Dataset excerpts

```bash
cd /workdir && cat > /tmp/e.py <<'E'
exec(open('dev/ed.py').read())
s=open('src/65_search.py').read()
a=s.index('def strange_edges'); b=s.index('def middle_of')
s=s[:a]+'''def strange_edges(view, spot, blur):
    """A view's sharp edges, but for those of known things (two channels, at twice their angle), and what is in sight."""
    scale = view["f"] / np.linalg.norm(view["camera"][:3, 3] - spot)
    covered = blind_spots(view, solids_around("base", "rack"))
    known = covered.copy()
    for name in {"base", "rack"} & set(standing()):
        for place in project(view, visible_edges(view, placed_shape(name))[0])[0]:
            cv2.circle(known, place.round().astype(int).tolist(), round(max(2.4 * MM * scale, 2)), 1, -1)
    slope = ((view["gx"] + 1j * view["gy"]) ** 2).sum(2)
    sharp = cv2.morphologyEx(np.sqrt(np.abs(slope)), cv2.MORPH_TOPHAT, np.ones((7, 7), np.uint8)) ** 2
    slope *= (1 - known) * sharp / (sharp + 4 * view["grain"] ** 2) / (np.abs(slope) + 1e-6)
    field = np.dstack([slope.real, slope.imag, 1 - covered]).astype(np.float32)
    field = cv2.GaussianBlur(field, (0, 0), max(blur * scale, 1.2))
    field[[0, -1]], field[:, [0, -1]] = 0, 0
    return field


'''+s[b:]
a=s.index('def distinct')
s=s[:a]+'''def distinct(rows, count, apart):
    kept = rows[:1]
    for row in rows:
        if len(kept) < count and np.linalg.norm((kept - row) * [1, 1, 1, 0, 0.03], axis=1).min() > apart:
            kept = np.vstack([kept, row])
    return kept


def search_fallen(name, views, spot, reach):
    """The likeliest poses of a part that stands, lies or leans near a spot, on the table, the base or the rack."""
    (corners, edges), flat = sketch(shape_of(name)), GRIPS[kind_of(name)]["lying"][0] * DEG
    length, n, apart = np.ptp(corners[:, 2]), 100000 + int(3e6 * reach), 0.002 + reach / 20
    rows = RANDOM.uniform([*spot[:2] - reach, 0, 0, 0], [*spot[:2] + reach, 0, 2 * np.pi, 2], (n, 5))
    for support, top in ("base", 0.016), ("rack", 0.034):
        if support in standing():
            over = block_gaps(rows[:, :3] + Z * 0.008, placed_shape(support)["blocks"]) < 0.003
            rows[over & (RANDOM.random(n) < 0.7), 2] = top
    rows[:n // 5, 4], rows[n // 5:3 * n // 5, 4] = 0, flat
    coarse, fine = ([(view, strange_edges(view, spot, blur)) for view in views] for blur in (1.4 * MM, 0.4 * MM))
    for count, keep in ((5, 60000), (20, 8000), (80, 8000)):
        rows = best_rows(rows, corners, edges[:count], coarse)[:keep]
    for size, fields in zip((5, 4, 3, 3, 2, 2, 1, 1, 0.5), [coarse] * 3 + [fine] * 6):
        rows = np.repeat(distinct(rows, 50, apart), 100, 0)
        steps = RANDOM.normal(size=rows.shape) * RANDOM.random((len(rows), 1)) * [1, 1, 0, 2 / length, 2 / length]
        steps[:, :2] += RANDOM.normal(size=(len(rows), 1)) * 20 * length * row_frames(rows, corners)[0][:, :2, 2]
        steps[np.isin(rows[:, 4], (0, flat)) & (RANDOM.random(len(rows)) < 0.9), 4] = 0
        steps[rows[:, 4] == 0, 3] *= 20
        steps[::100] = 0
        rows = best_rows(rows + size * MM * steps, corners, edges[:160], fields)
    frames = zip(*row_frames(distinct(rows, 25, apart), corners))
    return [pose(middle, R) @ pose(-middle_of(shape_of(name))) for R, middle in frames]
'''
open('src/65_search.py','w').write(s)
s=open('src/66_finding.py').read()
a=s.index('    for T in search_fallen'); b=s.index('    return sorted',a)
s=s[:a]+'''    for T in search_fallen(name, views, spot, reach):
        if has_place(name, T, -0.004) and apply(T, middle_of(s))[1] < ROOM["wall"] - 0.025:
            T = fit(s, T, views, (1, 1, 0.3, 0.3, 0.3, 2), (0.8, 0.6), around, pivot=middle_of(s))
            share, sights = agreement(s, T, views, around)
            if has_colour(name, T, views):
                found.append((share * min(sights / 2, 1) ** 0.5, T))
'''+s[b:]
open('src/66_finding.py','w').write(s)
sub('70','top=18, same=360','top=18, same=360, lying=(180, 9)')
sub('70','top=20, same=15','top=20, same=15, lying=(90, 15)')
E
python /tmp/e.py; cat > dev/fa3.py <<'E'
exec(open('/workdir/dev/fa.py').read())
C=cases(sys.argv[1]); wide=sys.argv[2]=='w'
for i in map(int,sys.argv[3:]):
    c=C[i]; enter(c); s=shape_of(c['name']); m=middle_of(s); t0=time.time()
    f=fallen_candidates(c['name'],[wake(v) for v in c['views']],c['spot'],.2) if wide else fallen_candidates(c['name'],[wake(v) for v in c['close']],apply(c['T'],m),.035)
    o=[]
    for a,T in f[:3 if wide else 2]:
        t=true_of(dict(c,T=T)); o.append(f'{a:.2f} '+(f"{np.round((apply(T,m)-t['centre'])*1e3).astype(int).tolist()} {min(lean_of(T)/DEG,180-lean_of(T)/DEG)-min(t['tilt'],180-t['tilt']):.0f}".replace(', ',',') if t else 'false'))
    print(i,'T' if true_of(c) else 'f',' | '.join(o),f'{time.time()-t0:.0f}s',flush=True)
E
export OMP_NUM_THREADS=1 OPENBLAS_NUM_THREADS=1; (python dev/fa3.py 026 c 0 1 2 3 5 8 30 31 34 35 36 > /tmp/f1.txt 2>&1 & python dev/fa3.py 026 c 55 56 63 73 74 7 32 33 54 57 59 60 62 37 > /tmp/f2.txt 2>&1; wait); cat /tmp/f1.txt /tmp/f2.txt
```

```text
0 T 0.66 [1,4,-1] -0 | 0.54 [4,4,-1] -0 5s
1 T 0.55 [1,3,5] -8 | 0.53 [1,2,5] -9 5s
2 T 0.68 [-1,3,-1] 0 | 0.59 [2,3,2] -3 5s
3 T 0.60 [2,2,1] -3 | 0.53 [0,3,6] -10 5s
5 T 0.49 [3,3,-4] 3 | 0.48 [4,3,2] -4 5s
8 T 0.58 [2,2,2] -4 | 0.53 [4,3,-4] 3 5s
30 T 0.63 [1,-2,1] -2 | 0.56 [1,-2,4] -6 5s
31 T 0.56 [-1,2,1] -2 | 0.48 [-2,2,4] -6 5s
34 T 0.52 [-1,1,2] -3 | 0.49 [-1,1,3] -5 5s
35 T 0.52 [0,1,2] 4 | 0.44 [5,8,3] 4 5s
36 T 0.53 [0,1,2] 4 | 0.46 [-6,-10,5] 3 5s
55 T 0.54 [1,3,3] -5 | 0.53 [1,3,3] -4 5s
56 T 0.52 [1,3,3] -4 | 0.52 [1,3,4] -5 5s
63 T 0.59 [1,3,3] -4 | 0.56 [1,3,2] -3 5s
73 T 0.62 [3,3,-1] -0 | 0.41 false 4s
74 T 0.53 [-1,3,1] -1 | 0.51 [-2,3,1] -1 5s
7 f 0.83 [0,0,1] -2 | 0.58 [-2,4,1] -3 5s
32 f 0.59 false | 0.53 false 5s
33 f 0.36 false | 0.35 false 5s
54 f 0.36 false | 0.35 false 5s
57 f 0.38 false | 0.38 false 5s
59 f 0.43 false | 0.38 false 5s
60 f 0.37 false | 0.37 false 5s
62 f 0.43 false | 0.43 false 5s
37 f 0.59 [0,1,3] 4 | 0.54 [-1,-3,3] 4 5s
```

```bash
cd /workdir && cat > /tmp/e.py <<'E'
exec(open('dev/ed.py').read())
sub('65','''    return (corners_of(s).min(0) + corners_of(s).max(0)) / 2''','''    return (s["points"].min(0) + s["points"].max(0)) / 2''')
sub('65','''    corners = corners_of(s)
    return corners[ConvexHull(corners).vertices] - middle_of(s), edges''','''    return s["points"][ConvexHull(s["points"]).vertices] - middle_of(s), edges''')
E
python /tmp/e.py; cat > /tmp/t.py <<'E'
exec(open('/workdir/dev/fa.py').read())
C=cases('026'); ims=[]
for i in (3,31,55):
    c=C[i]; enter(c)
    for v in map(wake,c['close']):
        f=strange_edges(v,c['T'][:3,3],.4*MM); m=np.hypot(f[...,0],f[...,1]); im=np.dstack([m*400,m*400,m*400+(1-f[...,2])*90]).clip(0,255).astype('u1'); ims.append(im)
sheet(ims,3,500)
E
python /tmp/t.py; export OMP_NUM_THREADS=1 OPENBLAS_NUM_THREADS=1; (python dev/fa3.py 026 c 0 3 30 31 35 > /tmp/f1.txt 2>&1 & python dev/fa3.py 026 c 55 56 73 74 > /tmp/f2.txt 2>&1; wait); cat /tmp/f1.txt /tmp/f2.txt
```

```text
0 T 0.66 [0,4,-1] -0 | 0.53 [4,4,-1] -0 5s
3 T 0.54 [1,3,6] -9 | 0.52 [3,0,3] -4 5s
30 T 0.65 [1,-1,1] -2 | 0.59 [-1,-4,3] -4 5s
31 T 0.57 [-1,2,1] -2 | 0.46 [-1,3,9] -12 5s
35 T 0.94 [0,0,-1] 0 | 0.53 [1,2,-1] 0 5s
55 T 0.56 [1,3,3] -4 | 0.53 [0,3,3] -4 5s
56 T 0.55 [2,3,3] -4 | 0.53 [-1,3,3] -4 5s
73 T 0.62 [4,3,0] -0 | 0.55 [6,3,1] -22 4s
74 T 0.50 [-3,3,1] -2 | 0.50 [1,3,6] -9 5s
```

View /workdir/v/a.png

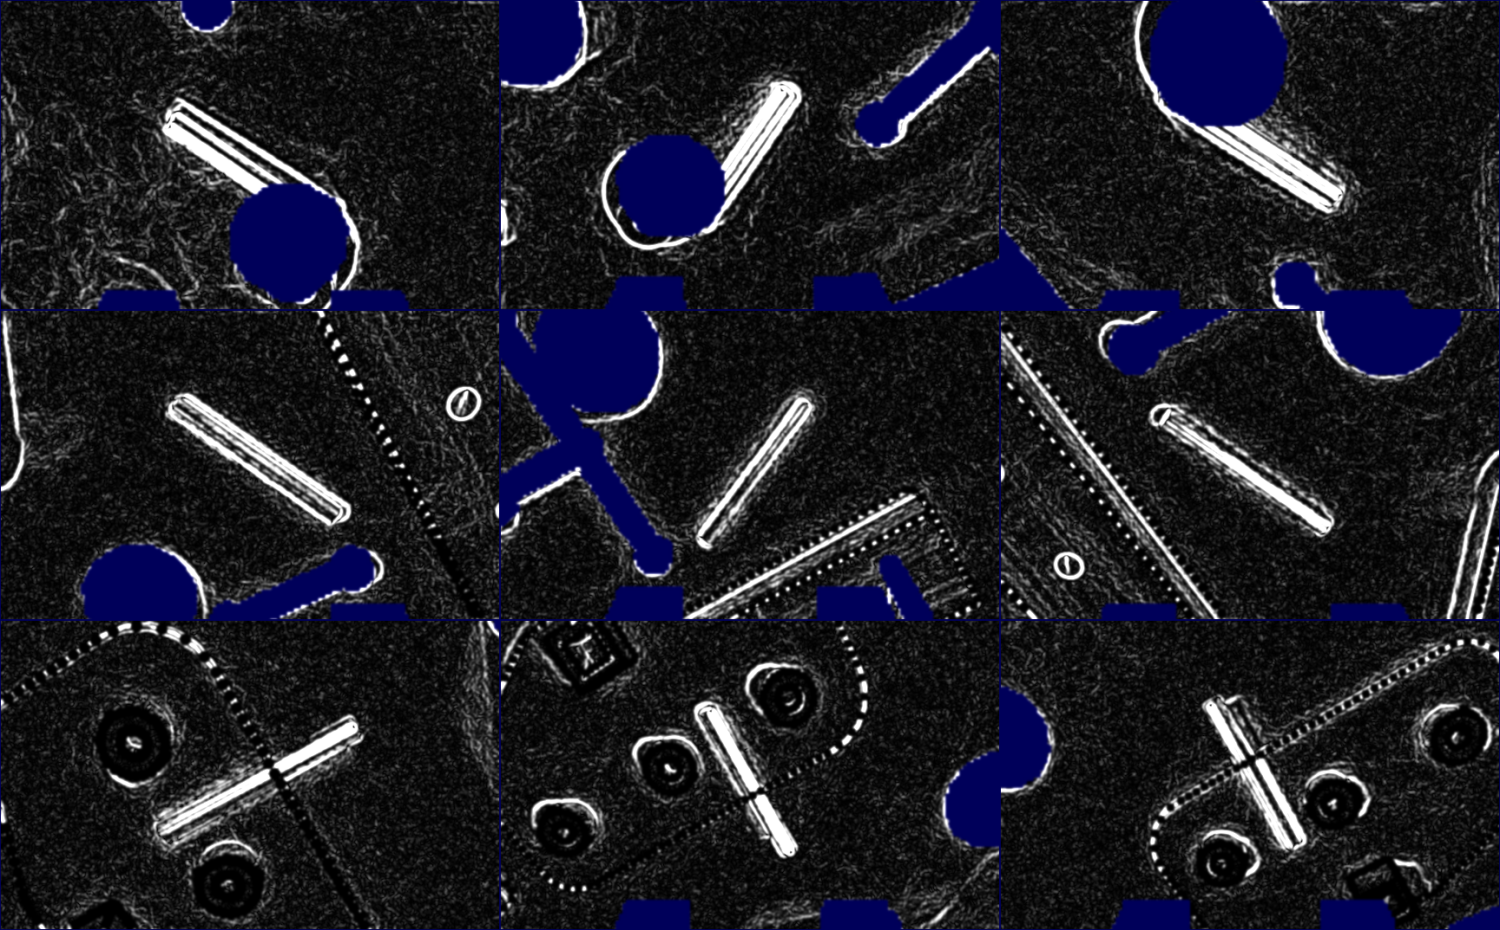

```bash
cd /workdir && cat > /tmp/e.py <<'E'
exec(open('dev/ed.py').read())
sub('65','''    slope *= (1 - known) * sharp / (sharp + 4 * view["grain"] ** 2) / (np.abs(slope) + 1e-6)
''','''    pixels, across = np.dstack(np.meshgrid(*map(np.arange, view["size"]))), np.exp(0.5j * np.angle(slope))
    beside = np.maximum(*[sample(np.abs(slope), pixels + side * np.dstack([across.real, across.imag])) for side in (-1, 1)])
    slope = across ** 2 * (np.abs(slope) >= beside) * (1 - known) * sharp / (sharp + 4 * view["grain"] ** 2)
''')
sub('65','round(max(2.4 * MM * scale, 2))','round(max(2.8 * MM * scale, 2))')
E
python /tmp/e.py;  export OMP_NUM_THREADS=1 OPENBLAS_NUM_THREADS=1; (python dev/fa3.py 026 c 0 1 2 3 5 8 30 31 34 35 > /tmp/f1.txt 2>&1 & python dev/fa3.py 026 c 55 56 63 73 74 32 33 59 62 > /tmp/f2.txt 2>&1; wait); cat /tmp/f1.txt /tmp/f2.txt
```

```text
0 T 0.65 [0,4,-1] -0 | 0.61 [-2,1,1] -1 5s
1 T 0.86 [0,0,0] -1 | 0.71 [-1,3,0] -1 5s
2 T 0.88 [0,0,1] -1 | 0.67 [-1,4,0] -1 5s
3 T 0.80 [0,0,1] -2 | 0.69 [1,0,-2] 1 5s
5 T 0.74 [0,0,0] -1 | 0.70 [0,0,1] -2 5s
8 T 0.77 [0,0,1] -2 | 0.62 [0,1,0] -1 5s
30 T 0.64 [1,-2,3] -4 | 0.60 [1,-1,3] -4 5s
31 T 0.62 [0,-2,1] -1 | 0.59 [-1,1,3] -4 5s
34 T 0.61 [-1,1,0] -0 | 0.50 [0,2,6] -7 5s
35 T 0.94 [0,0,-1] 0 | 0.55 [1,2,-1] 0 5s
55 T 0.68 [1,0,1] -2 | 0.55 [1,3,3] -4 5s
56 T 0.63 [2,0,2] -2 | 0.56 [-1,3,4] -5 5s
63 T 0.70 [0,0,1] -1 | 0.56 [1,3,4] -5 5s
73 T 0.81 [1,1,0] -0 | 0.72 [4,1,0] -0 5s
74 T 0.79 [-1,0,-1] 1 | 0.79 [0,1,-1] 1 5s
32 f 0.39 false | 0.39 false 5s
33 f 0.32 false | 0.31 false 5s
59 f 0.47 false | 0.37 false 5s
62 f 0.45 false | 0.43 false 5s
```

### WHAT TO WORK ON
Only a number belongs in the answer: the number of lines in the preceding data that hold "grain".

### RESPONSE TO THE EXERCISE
3